A Reconsideration of the Head

We wrap up our Sunday School discussion of the Enneagram this week with repressed thinking (Enneagram Ones, Twos, and Sixes.) I mean, we thought about it, but the topic was repressed thinking. Each week, we have explored the three intelligence centers, the three ways of knowing: the Body, the Heart, and the Head. For each of us, one is dominant and one is repressed. The intersection of those two things determines your Enneagram type, your number. This week, we explored what it means to have a repressed Head center.

Just as being doing-, or body-, repressed, does not mean one is lazy, being thinking-repressed does not mean you don’t think. Rather, your dominant center takes the lead and your repressed center is almost forgotten, tucked away in childhood for safekeeping. That means it is protected, but immature. In particular, this means it is not usually helpful as a way of knowing. When we use it, we often don’t understand what it has to offer. It also means that it is pure access to the soul. Just as we don’t know how to use it well because it is undeveloped, the ego has not had to learn to control it. The best it can do is distract us from our repressed center. Consequently, thinking-repressed people will find thinking slow and frustrating, preferring the immediacy of doing and feeling. Thinking is disrupted and distorted.

The minds of the thinking-repressed are going all the time, so it is easy for them to believe that they are thinking. But remember that, in this model, thinking is for the purpose of gathering and analyzing information and making plans based on that information. It is supposed to give us objectivity. Instead, it gets distorted by doing and feeling. For example, Ones are dominated by doing, so their thinking is constantly interrupted by the voice in their head that tells them they need to do something. Twos are dominated by feeling, so their thinking is constantly interrupted by the need to feel that others appreciate them. And Sixes are that curious balance point in the thinking triad that is both thinking-dominant and thinking-repressed. They take in information through thinking, but process it through feeling and doing. They have both the relationality of the feeling center and the responsibility of the doing center, so they cede their thinking to others, to groups and belief systems that provide clarity.

Those who are thinking-repressed are also present-oriented. You can see how this facilitates the repression of thinking, always being pressed into service of that which is right in front of you. You don’t have to think about the present; it just happens to you. I have heard this called both “the world of constant cares” and “the tyranny of the now.” If you think you might be in this group, try to observe how often your thinking is interrupted by what is right in front of you.
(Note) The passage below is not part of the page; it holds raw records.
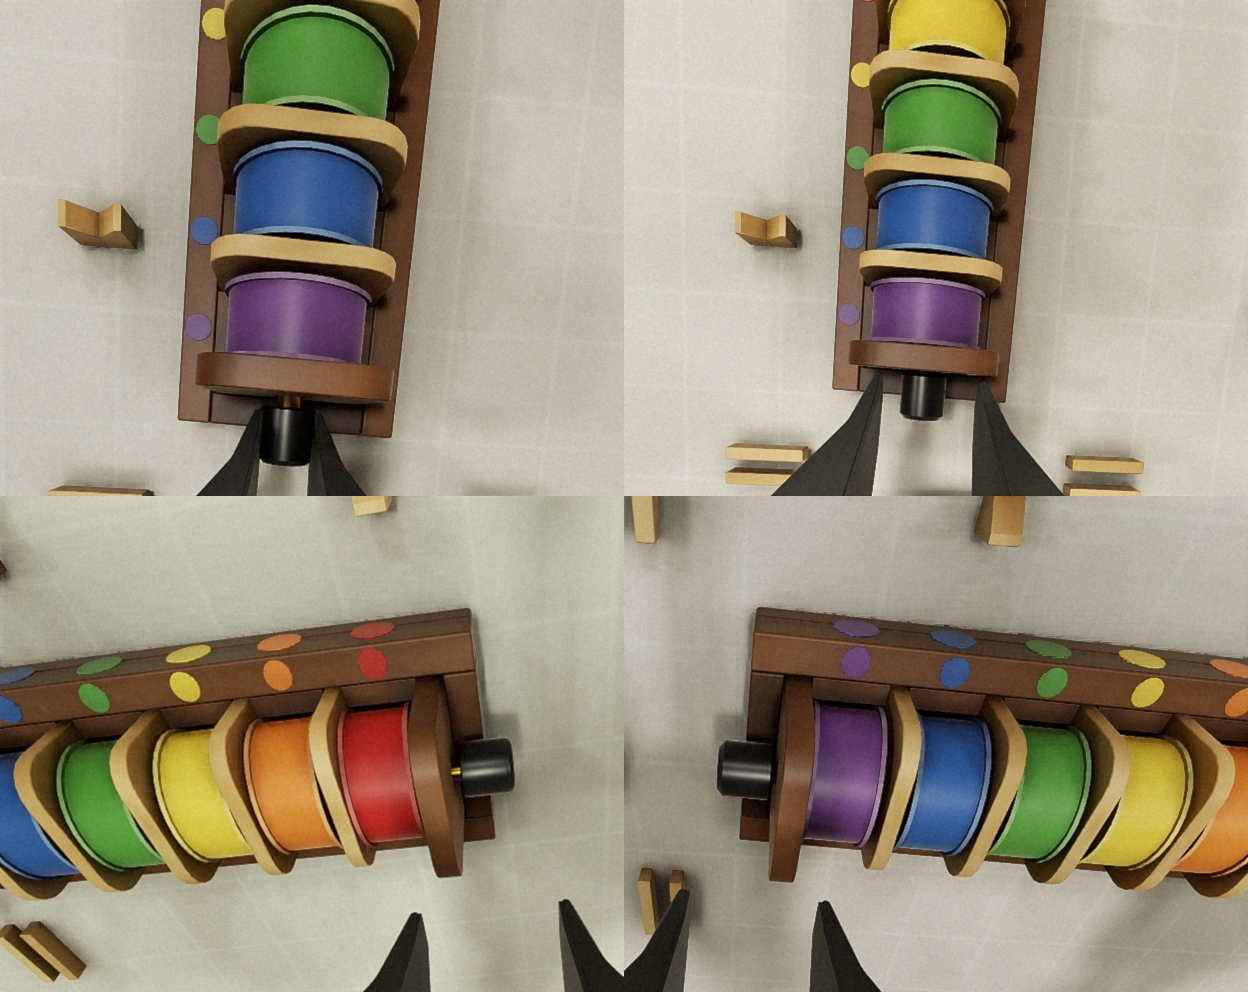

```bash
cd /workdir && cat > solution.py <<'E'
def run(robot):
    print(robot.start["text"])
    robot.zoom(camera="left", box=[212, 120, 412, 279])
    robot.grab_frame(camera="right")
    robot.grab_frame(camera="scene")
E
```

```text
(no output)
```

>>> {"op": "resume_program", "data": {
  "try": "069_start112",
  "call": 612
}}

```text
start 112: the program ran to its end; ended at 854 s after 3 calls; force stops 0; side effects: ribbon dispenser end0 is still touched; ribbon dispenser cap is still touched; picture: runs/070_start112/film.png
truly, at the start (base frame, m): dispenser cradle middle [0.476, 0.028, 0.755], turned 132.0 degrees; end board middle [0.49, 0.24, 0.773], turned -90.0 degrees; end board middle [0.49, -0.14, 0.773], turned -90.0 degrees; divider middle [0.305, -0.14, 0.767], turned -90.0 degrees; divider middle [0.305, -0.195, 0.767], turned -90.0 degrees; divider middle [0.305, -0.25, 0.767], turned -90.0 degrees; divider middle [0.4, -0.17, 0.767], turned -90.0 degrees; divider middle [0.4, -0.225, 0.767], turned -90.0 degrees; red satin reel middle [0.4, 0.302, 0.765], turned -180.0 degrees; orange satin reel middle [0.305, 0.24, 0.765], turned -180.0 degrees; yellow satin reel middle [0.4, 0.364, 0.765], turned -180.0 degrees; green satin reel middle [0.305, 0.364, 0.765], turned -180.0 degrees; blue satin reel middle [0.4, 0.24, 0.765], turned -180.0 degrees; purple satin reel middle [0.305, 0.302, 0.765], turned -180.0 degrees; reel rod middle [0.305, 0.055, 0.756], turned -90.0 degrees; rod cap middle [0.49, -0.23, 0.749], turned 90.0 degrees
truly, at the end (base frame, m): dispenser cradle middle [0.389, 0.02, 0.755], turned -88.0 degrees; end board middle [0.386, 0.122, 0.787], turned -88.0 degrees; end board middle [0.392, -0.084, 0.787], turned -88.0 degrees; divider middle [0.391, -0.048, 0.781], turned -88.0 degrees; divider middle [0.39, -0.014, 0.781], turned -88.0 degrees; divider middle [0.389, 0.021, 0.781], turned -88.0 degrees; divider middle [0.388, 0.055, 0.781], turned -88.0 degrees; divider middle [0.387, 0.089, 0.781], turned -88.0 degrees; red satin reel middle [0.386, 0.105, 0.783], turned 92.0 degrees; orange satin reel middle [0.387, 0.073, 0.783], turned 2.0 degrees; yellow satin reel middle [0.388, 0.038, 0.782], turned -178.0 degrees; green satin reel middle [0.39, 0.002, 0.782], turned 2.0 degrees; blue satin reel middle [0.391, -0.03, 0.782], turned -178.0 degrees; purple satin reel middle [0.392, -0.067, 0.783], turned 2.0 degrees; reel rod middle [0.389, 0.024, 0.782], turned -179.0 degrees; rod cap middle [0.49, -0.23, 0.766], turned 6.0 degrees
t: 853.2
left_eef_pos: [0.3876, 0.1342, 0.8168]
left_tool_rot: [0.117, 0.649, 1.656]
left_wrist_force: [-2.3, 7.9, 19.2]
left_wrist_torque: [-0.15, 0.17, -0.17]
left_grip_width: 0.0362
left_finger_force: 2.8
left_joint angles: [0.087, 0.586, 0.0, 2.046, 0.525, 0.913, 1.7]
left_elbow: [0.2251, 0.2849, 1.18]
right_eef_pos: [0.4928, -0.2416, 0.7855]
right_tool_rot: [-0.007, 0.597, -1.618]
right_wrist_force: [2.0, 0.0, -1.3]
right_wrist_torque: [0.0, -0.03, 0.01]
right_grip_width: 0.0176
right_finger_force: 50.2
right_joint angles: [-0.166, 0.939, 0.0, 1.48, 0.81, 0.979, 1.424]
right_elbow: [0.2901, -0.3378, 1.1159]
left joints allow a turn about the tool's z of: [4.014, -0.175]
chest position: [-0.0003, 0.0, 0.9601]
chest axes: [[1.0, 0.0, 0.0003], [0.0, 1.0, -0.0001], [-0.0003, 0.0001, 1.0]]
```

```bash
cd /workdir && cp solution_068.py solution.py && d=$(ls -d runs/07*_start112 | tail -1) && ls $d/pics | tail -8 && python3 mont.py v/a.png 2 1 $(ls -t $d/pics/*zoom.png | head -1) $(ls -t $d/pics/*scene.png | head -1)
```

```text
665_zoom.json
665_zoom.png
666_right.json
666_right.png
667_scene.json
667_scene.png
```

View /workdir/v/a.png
Present-orientation can create problems in planning. Because Ones have feelings about doing, they become emotionally invested in plans and get angry when things go awry. Because Twos do things about their feelings, they abandon plans if they don’t provide the expected feelings of being appreciated. And Sixes are always planning for the worst, which never happens. Because they process information they take in through thinking with doing and feeling, they lack objectivity, so they are constantly spun up in feeling and doing and doing and feeling. This causes them to connect a lot of disconnected dots and arrive at strong feelings about what needs to be done about something that might happen someday, but probably won’t. They draw this future event forward into the present, so that “there might be a tiger there someday” becomes “there’s a tiger there.” It makes anxiety palpable and turns it into fear.

This type is also known as the dependent stance, which means that they are other-referenced. Again, you can see how this dovetails with being thinking-repressed and present-oriented. If you are looking to others to tell you who you are and what to do and what to think, you are always swayed by the people around you, pushed around by what they expect from you right now. Or at least what you thnk they expect. Ones are actually driven by the voice in their head, an overactive superego that purports to tell them what others expect, but the standards laid out by the voice are always much higher than those of actual people. Twos pride themselves on knowing what people need, even before they know they need it, but it’s based on distorted thinking. They help people who don’t want help because they desperately need to be needed. And Sixes give themselves over to the rules and structures of others because they don’t trust their own thinking. They need others to validate and reassure them.

As I taught this on Sunday, I felt a lot of tension. I try to be equally negative on all Enneagram types. Many people say the way you know your number is the one that makes you cringe the most. It’s supposed to feel bad because it’s the personality that you need to shed in order to find who you are in God. However, I think this is particularly acute for those in the dependent stance. Because you are other-referenced, this echoes the compulsion you already have, whether that be the internal critic of the One, the need to be needed of the Two, or the submission to group-think of the Six. I’m sorry for that. I assure that no one likes being exposed in this way. Except Sevens. They like everything.

I also want to assure you that there is a way out of this. You’ll be happy to know that the prescription is vacation. Seriously. You need to get away. You need to go to a place where your thinking has some room, away from the world of constant cares, where no one expects anything of you. And try, as much as you can, to create that space in your everyday life. Unplug. Retreat. Read a book, a non-fiction book, like philosophy or theology or astrophysics or the history of color. Remember, the goal is not to fight against the dominant center, but to bring up what is repressed. Practice thinking productively and you will rediscover your soul.